Some Days Are Better than Others U2
Some days I say to myself, “I can’t believe you put a U2 song on here. It makes me sad just to think of them.” Then I answer back, “Fuck you, Zooropa is a great record.” This conflict may never be resolved.

That Was a Pretty Good Day Bill Murray
Punxsutawney Phil recently weighed in again, predicting six more weeks of winter in a year where we could really use an early spring. Is there an impeachment proceeding for ground squirrels?

Today Smashing Pumpkins
This is one of the songs that probably doesn’t sound quite as good as it used to; it’s all about that guitar tone, and some of those frequencies are gone now. Though Smashing Pumpkins on the whole haven’t aged all that well, I don’t think. It might have helped if Billy Corgan had offed himself about 1997; I’m not saying I wish it, but it would have been a good career move.

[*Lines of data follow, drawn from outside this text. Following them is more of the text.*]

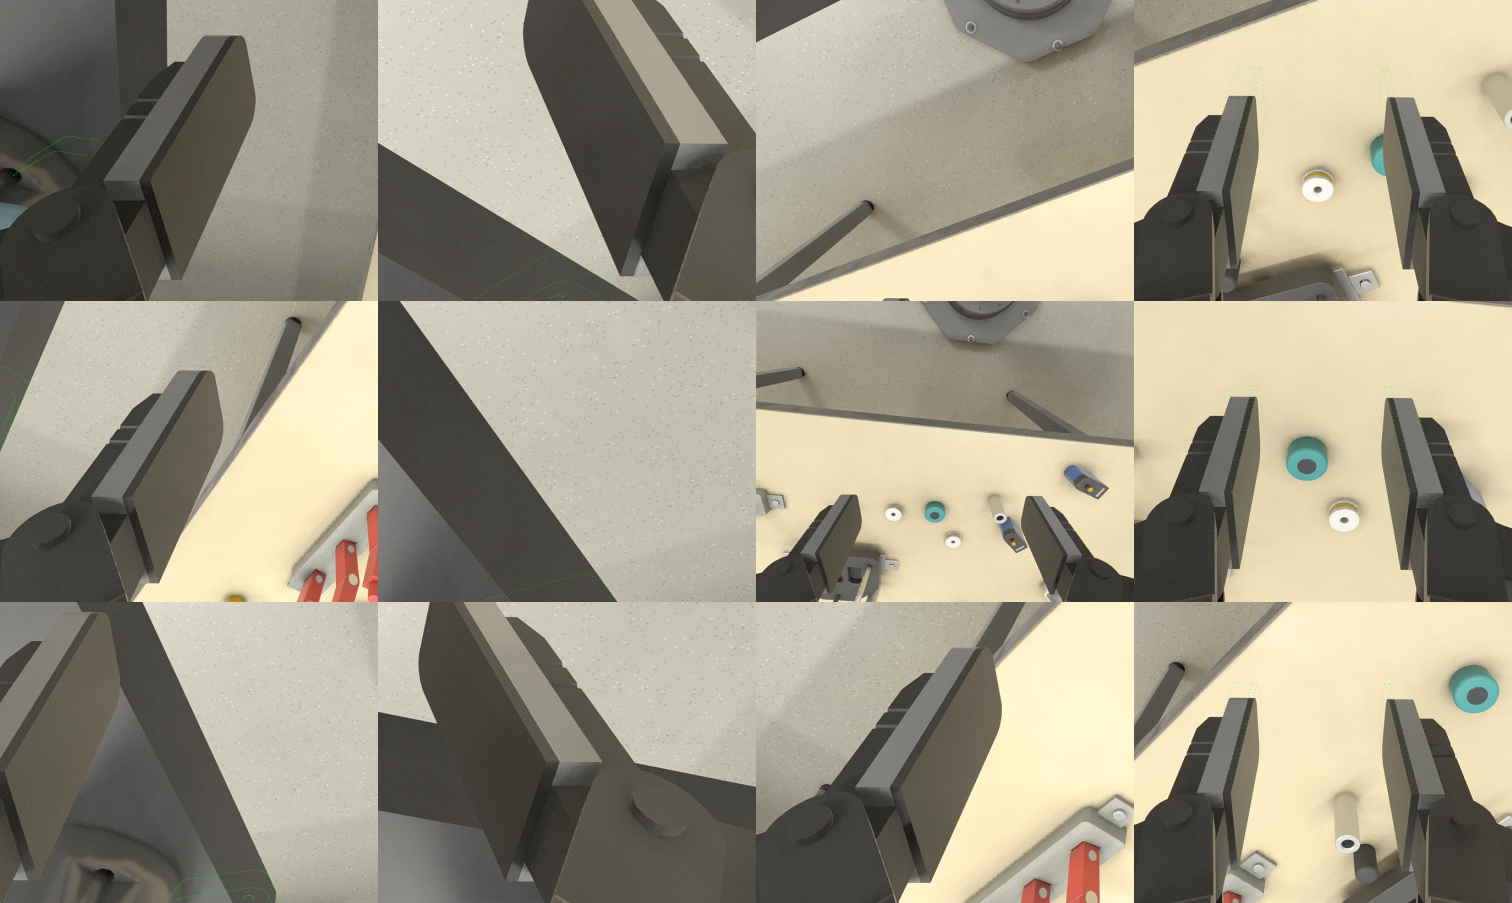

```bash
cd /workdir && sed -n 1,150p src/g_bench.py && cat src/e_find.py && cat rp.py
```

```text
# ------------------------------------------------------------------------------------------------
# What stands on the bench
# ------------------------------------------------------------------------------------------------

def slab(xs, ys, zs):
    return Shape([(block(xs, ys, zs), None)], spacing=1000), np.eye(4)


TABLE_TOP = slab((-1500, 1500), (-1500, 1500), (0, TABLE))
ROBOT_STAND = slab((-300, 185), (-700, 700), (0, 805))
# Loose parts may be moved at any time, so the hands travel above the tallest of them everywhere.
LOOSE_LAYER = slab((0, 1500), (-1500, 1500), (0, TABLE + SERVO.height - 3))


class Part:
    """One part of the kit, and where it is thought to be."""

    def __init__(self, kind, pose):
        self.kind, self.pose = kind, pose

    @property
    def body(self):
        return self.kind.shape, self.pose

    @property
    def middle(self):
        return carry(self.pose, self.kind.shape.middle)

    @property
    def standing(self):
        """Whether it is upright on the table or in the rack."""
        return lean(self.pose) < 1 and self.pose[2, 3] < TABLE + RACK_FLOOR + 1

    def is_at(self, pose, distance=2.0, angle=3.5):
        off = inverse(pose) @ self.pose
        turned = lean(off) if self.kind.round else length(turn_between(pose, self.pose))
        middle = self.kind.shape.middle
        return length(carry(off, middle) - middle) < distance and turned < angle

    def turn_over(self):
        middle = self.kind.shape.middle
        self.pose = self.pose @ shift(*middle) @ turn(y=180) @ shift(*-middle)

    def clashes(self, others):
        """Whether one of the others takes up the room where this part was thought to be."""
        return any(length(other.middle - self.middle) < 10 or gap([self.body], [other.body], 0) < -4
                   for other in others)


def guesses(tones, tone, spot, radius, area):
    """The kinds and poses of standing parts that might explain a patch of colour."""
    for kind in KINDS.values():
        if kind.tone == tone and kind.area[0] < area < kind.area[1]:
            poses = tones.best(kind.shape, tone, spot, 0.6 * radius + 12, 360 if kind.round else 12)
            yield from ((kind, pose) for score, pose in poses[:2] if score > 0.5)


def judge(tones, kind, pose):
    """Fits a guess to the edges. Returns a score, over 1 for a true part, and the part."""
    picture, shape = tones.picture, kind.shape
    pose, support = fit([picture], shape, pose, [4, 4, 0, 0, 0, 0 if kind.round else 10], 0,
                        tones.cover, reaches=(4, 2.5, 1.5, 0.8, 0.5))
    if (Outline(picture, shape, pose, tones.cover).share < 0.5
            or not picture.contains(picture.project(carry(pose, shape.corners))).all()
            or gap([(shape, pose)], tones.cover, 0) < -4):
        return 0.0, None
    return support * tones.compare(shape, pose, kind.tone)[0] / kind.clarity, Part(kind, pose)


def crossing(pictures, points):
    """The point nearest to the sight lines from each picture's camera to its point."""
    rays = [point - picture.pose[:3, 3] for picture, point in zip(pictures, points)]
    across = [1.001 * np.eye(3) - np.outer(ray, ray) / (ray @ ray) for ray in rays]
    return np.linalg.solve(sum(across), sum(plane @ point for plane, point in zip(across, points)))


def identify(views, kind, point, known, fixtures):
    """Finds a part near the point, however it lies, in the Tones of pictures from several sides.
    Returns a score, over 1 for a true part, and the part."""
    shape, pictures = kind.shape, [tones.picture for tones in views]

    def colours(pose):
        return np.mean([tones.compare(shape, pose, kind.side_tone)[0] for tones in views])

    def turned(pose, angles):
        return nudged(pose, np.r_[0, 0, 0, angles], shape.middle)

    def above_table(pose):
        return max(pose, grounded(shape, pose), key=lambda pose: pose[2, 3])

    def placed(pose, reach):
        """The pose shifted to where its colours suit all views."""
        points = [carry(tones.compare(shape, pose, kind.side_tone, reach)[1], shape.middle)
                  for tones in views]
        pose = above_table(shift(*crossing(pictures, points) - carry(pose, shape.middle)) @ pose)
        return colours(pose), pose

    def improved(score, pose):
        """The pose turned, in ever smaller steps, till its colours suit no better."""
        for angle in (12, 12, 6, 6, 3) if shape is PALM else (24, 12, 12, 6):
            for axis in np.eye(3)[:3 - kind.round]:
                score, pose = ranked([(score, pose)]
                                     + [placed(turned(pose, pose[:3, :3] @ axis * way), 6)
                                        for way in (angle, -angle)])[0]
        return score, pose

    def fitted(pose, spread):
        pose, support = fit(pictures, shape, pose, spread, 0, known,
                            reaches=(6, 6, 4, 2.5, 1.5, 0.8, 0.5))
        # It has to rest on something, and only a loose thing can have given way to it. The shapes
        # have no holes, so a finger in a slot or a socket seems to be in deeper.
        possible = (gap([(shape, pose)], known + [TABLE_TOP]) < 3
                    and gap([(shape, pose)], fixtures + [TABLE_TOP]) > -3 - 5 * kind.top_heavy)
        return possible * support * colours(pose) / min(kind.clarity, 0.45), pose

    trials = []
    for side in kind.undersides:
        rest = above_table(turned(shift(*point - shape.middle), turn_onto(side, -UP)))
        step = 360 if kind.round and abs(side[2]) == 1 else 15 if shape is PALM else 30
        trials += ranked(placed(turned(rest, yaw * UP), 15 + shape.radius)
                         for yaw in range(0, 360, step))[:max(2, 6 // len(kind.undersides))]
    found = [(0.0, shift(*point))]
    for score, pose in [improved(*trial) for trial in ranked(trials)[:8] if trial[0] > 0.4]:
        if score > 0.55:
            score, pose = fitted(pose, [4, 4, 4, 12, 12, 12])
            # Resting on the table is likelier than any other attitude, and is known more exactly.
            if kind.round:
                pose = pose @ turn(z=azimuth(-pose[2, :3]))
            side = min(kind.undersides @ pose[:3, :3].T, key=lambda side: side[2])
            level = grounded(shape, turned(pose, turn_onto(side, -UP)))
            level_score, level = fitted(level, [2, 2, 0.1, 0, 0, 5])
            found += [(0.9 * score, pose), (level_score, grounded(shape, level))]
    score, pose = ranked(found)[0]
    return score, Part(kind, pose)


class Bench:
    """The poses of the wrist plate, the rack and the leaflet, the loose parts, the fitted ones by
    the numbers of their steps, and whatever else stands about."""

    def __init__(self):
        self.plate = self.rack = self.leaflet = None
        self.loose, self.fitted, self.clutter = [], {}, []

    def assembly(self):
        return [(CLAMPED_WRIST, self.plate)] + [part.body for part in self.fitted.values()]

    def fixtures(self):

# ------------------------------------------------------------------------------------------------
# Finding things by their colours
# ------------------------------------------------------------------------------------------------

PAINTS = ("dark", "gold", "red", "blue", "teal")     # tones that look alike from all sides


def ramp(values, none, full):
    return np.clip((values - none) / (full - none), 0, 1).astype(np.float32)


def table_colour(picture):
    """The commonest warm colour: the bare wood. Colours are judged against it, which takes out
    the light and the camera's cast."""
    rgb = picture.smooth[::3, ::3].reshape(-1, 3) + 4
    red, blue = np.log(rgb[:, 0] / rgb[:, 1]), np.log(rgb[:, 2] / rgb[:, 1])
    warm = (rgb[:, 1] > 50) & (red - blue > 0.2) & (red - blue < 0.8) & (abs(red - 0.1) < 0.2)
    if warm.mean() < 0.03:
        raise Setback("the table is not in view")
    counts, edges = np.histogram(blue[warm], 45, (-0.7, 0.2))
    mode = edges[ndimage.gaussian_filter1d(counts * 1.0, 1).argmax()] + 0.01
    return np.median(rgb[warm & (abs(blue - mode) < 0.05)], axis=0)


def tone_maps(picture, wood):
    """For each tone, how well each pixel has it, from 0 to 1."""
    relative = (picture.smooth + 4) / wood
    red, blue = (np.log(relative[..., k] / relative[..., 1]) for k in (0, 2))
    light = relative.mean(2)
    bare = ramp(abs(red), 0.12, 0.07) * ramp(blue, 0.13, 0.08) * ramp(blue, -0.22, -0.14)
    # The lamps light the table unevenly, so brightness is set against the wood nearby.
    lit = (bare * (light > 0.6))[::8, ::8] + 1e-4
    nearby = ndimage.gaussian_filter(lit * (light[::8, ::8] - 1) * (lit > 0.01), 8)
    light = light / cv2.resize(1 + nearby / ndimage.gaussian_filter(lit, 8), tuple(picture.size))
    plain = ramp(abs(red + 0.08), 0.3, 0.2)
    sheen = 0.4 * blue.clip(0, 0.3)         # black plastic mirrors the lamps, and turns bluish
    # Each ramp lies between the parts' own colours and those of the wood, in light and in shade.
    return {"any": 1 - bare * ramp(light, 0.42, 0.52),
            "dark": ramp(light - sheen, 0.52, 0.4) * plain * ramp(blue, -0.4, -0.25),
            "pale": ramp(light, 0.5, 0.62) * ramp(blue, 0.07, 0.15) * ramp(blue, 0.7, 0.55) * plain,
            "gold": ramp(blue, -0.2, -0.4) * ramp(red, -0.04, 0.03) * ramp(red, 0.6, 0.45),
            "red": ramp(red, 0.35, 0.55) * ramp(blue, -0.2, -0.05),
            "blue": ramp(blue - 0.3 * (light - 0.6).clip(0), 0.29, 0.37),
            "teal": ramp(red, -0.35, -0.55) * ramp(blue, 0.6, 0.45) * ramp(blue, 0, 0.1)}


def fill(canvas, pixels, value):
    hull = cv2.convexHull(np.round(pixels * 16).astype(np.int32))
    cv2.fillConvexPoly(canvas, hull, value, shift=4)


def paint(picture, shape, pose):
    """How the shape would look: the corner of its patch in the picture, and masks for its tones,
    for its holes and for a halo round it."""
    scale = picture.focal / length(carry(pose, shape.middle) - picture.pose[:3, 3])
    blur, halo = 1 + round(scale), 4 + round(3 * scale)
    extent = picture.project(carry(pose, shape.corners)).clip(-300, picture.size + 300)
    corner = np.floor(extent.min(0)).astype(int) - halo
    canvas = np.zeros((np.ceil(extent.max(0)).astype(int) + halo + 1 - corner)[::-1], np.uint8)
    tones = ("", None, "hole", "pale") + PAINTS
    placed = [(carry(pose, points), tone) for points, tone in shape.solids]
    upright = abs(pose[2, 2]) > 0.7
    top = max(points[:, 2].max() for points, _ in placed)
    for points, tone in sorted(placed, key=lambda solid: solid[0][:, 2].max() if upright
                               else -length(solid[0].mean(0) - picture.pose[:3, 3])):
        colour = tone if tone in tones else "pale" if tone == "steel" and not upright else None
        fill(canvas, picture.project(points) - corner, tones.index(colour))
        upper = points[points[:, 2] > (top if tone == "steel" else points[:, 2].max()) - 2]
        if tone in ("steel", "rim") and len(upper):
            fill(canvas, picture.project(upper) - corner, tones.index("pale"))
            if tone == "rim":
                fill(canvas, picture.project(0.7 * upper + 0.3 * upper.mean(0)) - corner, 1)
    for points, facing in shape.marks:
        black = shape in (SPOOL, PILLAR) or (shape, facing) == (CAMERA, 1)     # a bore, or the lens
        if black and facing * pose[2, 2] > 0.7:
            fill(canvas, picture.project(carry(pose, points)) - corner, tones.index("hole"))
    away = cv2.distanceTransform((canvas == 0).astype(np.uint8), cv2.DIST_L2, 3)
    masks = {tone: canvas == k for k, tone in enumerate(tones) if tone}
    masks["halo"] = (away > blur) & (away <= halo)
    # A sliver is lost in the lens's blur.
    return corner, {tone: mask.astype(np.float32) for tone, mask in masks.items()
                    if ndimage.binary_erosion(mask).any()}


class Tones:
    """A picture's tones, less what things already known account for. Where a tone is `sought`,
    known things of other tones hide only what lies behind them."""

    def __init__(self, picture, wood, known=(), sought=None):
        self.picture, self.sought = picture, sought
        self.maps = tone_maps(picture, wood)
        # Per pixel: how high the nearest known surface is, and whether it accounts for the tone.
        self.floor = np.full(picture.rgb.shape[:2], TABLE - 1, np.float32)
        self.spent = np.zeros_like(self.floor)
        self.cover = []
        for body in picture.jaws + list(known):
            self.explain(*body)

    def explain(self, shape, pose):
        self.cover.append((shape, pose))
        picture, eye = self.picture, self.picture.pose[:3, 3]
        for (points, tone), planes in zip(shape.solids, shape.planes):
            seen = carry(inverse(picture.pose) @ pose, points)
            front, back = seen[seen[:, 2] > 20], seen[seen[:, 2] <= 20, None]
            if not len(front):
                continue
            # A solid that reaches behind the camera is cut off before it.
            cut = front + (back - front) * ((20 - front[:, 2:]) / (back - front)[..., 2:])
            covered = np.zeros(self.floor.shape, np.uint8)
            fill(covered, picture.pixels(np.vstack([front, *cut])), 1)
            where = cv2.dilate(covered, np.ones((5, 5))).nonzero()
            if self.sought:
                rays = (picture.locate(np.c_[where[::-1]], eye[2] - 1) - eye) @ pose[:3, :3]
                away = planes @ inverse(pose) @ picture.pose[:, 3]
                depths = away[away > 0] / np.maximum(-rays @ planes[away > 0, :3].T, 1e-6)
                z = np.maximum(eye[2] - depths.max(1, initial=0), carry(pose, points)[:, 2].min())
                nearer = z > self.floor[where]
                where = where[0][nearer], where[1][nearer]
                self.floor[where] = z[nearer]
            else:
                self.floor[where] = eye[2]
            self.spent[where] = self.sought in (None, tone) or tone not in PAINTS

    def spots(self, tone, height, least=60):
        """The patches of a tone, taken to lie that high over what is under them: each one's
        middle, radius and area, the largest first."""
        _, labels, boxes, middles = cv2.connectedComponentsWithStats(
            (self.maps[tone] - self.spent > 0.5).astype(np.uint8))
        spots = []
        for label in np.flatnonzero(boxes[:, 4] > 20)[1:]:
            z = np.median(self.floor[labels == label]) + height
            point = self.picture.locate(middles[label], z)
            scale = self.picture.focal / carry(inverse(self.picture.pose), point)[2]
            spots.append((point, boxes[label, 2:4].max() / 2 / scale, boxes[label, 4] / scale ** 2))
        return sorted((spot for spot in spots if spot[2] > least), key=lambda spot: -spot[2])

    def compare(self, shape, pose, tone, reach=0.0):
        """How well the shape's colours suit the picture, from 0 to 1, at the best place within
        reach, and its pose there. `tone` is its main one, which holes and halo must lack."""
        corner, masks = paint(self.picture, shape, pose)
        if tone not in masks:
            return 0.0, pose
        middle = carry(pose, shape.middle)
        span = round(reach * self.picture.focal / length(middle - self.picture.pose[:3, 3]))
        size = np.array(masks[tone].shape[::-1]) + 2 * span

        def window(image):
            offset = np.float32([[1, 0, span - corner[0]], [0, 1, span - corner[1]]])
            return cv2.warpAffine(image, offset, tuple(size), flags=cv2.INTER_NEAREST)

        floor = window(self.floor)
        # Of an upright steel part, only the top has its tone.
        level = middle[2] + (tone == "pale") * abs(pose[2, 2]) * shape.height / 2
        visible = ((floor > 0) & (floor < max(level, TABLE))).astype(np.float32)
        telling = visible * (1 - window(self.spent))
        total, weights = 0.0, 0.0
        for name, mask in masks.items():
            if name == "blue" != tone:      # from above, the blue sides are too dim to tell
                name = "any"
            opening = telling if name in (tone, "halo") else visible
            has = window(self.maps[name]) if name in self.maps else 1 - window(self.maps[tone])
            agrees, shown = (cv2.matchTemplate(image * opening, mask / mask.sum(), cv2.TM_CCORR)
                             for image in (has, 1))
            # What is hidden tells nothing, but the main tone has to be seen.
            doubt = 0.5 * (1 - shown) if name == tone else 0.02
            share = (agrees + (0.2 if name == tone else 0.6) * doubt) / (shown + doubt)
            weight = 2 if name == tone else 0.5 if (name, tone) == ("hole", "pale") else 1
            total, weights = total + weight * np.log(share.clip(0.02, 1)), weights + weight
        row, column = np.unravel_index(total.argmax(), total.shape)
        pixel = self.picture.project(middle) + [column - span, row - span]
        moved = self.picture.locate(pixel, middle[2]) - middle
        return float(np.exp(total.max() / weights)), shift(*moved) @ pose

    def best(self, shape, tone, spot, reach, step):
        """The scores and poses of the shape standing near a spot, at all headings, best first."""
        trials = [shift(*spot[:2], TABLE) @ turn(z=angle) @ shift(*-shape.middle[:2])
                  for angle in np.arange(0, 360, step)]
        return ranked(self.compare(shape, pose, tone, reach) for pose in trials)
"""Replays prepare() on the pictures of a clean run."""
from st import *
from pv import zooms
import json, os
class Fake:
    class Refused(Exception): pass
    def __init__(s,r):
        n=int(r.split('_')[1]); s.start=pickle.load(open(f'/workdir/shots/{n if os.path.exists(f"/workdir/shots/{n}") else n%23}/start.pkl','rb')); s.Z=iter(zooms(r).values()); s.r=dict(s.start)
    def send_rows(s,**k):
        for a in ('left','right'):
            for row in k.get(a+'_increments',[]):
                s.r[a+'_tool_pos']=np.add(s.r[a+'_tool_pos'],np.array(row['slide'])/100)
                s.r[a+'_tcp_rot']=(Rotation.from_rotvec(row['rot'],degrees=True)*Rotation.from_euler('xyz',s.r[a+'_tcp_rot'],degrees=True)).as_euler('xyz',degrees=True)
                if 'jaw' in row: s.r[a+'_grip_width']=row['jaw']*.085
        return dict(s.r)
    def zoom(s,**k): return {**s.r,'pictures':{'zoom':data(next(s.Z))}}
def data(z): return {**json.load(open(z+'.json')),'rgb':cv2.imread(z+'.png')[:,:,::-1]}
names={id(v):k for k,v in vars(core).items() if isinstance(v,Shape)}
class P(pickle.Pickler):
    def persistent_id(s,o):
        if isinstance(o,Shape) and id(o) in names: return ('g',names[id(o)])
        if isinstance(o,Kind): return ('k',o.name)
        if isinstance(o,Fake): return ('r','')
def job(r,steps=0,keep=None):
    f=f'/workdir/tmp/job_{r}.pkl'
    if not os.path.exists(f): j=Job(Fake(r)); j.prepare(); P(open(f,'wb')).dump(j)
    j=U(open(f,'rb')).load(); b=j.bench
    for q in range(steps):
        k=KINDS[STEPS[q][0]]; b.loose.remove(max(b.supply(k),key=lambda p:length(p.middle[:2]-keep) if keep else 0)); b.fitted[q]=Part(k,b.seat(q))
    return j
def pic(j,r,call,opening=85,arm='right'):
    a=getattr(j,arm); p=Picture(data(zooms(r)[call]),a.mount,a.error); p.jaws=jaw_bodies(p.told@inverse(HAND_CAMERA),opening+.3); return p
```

A Day in the Life The Beatles
“Last December, when we were reminded of the anniversary of the death of the leader of The Beatles — at least the early leader of the band — we began to think: How much longer will it be until John Lennon has been dead longer than he was alive? That, according to Google calculations, would be today…. Today just seems like a weird day. Or a day in the life. Some of us think about these things.” —Editorial, The Arkansas Democrat-Gazette, 2/7/2021

Not Anymore Peter Sellers
There are two kinds of people in the world, those who giggle uncontrollably at Inspector Clouseau and those who don’t. If you’re one of the latter, well… I’m sure our peoples can coexist peacefully, if we work at it.